それでなくても顔が赤いのに、もはや全身が熱い。
「あ、あの。レイモンド様?」
「可愛いことをいうオフィーリアが悪い」
えっ、何のことですか。
手でレイモンド様の服を引っ張っり、離して欲しいと伝えても腕の力は緩まらず、肩を押してもピクリともしない。
「オフィーリアの前では少しでも好印象でいたかったんだよ。紳士らしく、丁寧な物腰で」
「そうでしたの。すみません、私余計なことを申し上げましたね」
「いや、嬉しい。俺との距離を縮めようとしてくれているのだろう?」
初めて私に対して俺、といったレイモンド様はそのまま私の肩に顔を埋める。
何やら大きく息を吸い込んでいるような気も……
「あ、あの。そろそろ離して頂けませんか」
「嫌だ。せっかくオフィーリアが距離を縮めようとしてくれているんだ、それに応えるべきだろ?」
「い、いえ! 確かにレイモンド様のことはもっと知りたいと思っていますが、物理的な距離のことではありません」
「俺、は物理的にも縮めたいのだが?」
「そ、それは。もう少しゆっくりでも良いと思います」
何だか、俺の使い方が絶妙に強調されていて、自分で頼んでおきながら心臓がバクバクとうるさい。

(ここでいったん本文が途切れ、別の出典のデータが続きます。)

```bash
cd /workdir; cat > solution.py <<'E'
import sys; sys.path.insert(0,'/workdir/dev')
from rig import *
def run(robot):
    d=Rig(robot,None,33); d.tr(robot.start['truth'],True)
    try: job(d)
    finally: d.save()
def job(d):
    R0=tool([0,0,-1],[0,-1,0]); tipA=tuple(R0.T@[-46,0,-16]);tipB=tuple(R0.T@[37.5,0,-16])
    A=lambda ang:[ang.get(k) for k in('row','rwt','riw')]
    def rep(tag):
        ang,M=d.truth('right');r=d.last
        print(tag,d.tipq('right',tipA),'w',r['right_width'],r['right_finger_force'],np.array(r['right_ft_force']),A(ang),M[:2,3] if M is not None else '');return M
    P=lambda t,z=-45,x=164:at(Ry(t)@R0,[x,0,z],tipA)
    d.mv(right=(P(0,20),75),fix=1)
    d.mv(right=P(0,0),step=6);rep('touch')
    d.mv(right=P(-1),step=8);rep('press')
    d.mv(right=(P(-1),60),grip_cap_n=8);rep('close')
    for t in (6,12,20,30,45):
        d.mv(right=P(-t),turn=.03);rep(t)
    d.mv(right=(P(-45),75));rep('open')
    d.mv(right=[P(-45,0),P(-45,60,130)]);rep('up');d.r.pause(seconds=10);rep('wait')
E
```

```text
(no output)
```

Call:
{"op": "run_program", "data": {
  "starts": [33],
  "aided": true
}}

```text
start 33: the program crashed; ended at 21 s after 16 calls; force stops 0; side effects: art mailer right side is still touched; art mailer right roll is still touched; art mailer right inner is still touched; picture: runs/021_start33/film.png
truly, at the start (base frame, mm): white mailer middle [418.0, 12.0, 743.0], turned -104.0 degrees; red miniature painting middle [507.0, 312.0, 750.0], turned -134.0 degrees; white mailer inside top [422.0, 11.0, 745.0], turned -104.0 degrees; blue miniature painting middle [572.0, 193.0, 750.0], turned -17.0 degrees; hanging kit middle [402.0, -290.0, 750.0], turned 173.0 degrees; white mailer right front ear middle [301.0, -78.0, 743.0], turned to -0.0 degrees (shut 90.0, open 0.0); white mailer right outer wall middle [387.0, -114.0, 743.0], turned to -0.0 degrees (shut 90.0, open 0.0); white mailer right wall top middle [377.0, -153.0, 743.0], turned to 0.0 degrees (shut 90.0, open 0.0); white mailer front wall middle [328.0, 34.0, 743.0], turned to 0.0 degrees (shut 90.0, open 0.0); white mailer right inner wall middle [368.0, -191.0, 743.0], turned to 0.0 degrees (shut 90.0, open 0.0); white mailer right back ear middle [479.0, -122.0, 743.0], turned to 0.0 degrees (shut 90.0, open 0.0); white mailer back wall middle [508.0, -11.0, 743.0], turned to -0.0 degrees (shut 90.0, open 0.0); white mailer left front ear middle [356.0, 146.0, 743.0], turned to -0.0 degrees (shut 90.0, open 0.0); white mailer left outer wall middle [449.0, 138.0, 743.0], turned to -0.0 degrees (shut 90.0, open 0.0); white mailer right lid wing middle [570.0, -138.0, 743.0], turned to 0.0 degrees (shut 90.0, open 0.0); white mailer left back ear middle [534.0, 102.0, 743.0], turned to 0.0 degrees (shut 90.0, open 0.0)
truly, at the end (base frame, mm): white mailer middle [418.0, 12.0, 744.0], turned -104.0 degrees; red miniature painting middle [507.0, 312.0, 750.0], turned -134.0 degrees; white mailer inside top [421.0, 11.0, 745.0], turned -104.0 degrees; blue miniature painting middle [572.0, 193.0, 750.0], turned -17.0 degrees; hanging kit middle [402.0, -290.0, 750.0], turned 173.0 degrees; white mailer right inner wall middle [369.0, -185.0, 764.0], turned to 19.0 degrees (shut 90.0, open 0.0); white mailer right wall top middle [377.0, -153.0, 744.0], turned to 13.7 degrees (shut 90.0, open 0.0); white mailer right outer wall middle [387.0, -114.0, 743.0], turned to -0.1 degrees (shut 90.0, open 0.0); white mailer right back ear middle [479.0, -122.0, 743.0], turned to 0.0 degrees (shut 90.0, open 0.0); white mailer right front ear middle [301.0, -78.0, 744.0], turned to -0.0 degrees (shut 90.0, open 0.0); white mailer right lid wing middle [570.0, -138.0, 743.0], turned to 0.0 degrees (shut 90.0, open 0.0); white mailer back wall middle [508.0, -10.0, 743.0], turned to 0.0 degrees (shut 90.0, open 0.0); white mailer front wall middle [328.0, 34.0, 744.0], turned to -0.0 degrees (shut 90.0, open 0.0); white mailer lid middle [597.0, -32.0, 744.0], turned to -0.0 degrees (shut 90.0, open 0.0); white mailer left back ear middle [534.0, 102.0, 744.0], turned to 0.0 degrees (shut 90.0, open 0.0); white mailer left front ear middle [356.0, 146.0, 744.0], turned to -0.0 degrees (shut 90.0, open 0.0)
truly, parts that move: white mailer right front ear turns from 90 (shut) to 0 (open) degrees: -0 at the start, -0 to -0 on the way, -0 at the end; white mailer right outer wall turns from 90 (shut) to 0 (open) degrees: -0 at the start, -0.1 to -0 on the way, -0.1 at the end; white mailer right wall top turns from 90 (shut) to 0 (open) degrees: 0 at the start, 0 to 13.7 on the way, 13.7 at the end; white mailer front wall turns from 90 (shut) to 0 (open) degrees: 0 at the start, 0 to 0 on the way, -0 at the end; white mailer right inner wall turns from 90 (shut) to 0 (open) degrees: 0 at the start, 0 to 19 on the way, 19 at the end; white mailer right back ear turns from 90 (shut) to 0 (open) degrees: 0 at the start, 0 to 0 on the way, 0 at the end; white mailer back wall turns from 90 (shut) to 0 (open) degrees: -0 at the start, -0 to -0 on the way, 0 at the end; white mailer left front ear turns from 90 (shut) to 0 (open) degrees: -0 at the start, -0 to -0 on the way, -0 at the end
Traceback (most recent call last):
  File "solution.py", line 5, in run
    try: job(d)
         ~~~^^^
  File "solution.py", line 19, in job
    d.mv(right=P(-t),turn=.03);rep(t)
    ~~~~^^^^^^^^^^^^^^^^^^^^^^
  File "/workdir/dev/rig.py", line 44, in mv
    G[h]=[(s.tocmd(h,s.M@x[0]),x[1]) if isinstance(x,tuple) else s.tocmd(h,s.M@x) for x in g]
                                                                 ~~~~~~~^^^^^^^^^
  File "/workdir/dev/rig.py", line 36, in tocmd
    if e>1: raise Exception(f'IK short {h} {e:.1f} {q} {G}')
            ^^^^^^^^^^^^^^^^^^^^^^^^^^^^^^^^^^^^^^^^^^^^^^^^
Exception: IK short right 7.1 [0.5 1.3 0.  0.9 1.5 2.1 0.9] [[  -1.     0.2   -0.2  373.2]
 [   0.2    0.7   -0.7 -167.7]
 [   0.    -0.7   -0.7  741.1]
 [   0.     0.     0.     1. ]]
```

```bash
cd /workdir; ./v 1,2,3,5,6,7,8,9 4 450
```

わたわたと身じろぎしていると、耳元からクツクツと笑い声が聞こえてきた。
「レイモンド様?」
普段よりツートーンほど低い声を出せば、やっと腕を解いてくれた。じとりと睨みあげると、初めて見る少し意地悪な瞳がそこにある。
「揶揄っていますね」
「すまない。嬉しすぎて少々調子に乗りすぎた」
整ったお顔に甘い雰囲気はそのままに、でも肩の力が抜けた顔。なんだかグッと親しみが持てて、私も苦笑いを溢し許してしまった。
「明日から一緒に出勤できるなんて、今から朝が楽しみだ」
腕は離してくれたものの、先程より近い距離。腰に手を回していることに気づいていますよ、払い除けはしませんが。
「帰りもご一緒できますか?」
「うーん。ちょっと今取り込んでいるから、それは難しいかも」
「私も一緒に残りましょうか?」
「気持ちは嬉しいけれど、無理はさせたくない。そこはおいおい考えていこう。新しい環境に馴染むのは、自分で考えるよりストレスがかかるはず。無理せずゆっくりこの国の生活に慣れていって欲しい」
そう言われれば、心当たりがあるような。
以前は夜ふかしして本を読んでいたのに、最近はお風呂に入るとぐったり眠くなる。自分でも気づいていなかった疲れを気遣ってくれていたのだと、今さらながら感謝した。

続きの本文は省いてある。